The Adventure Zone does have one quirk that makes it unique in this discussion. Although Griffon McElroy has created an overarching frame for the story and directs his family through the story as a game master, agency is given to his brothers and his father in the story space as the story is told. The players can chose to take actions that go against what the game master had planned, and that makes for dangerously fun spontaneous story generation. Because Luke and I are writing a fantasy story together, I have some experience with compromise and trying to see a particular story element from another person’s point of view, but there is something incredibly attractive about the idea of coming up with a fantasy epic and letting some unknown quantities loose inside. With that in mind, I bought my Dungeon Master’s Guide and invited some friends and acquaintances to my house, and let them go buck wild inside a fantasy setting I call The Make-It-Up-As-You-Go-Along Realms. We’ll take a closer look at how interactivity once again shakes up the joy of storytelling in Part III.

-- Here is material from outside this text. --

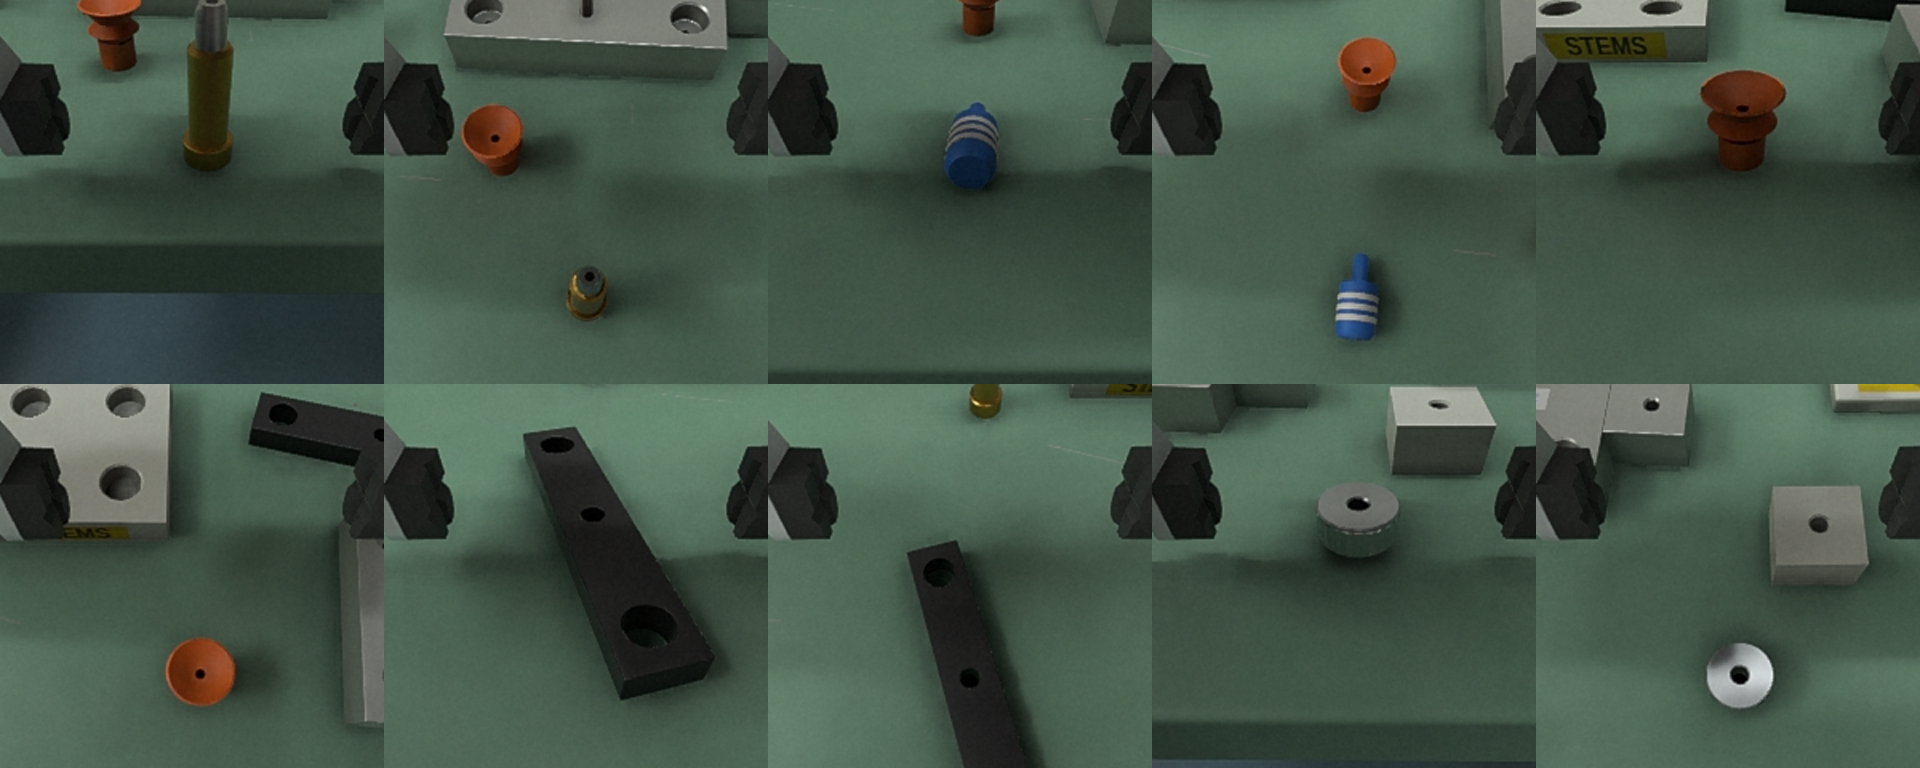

Amanda and Luke discuss how a similar process works for an actual famous person in the comments of Part I↩
There is a really fantastic The Reluctant Fundamentalist pun in this sentence that nobody will ever get except me, so I just wanted to assure you that it’s in there. No good pun should ever go unrecognised and unchuckled.
Also, Hamid makes a good argument about how stories are a space where author and audience co-create in the linked article. Just sayin’. Jung would probably dig the connection.
Notable exceptions include Frankenstein and a number of the earlier HALO novels↩
I want to acknowledge that both The Order of the Stick and The Adventure Zone use Dungeons & Dragons as a base for how their stories are told. For now, I’m going to mostly ignore Dungeons & Dragons as a game system, but rest assured we’ll return to how a system of rules effects the shared story space in Part III, where you’ll meet Oscar-Frank, the hotdog cleric.